Węgierska policja poinformowała, że migrantów przewieziono do ośrodków przyjęć i rejestracji w miejscowościach Szentgotthard i Vamosszabadi przy granicy z Austrią. Migranci zostali tam przewiezieni z chorwackiego miasta Beli Manastir, kilka kilometrów od granicy z Węgrami.
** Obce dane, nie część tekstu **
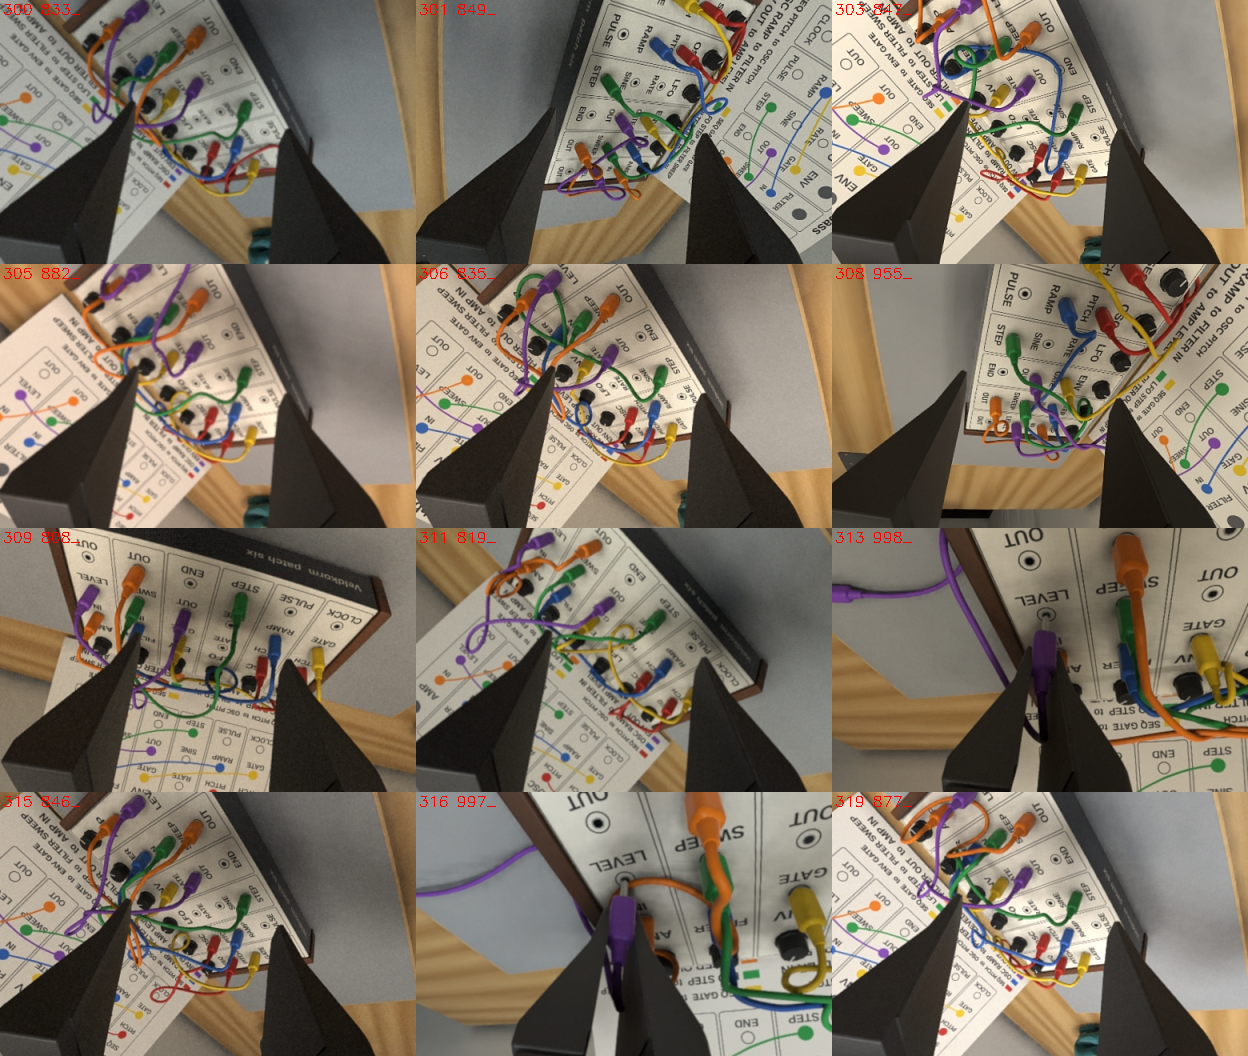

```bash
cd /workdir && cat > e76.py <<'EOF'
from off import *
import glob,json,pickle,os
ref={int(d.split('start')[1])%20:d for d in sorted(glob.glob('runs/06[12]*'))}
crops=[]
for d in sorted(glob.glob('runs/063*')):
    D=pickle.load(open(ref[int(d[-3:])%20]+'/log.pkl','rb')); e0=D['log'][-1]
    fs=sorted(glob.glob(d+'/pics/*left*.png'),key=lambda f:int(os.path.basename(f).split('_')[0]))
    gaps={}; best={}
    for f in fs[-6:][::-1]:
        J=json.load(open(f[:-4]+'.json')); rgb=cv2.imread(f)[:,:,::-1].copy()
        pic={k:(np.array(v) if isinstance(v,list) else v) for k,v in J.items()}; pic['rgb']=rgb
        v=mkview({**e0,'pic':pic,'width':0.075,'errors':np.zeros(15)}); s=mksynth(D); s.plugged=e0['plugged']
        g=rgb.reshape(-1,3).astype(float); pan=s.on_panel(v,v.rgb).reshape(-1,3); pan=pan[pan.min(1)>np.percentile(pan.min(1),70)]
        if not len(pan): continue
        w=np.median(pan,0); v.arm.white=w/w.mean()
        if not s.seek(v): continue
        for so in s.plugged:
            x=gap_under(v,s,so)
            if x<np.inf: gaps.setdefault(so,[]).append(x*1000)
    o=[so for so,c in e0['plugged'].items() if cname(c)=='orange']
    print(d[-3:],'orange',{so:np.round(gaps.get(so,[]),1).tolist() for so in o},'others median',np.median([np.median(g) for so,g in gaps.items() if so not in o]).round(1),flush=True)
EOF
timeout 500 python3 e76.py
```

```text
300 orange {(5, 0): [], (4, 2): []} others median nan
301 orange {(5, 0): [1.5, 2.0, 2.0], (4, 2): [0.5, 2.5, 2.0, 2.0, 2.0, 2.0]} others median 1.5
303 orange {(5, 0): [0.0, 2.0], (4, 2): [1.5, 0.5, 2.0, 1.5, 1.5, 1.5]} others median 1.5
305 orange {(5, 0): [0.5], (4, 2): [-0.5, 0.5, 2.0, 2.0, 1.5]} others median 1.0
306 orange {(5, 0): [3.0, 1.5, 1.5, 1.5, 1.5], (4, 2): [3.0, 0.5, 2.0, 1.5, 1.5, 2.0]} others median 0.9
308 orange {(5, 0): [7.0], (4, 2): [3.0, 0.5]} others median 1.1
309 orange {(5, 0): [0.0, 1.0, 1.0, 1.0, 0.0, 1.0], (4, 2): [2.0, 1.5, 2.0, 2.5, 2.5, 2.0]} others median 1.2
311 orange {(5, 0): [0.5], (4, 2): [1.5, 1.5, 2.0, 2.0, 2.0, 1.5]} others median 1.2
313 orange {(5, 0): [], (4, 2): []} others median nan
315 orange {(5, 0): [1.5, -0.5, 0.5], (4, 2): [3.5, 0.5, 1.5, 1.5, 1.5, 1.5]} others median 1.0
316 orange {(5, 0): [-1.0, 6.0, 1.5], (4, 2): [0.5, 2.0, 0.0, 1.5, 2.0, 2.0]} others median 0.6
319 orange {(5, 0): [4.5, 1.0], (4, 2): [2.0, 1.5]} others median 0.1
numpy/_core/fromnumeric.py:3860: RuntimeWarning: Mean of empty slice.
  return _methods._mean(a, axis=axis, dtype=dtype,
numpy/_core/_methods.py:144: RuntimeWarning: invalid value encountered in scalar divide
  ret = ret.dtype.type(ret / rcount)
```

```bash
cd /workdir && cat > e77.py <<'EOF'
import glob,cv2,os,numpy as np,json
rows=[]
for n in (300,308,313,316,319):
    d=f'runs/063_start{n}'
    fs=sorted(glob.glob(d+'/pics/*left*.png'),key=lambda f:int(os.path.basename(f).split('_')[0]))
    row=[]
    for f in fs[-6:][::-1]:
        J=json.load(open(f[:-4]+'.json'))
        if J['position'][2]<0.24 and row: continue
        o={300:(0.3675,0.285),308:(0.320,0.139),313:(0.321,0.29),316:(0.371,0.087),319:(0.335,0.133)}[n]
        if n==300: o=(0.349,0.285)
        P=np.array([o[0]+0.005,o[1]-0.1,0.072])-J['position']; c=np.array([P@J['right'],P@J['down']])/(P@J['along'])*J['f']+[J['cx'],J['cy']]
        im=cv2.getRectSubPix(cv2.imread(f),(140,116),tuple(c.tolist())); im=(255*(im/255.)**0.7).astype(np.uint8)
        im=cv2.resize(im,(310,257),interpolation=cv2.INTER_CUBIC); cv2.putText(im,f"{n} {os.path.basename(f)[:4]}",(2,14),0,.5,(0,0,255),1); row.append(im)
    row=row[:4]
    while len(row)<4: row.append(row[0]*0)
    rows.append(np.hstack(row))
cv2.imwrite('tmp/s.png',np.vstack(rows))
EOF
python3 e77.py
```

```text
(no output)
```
Według Reutera próbowali oni przekroczyć wcześniej granicę serbsko-węgierską, ale zostali cofnięci przez węgierskie służby; dlatego z Serbii skierowali się do Chorwacji.
Szef węgierskiej dyplomacji Peter Szijjarto zarzucił w piątek Chorwatom, że ci przewożąc migrantów zachęcają ich do nielegalnego przekraczania granicy z Węgrami, czyli popełnienia przestępstwa.
Zaprzeczył, jakoby odbyło się to w ramach skoordynowanej z władzami Chorwacji akcji. - To nieprawda. Zażądaliśmy od chorwackiego rządu, aby przestał rozpowszechniać fałszywe informacje - powiedział.
W czwartek Chorwacja zamknęła siedem z ośmiu przejść granicznych z Serbią, po tym gdy Węgry zamknęły swoją granicę z Serbią i na terytorium Chorwacji przedostało się kilkanaście tysięcy uchodźców. Chorwacja nie może przyjąć i nie będzie przyjmować już ciężaru migrantów, rejestrować ich ani umieszczać w obozach - zapowiedział chorwacki premier Zoran Milanović.
Szef Komisji Europejskiej Jean-Claude Juncker w piątkowej nocnej rozmowie telefonicznej z premier Chorwacji zaoferował wsparcie techniczne i logistyczne przy przyjmowaniu uchodźców. Wskazał także na konieczność wzmocnienia ochrony zewnętrznej granicy UE oraz zwiększenia unijnej pomocy dla państw borykających się z zalewem imigrantów.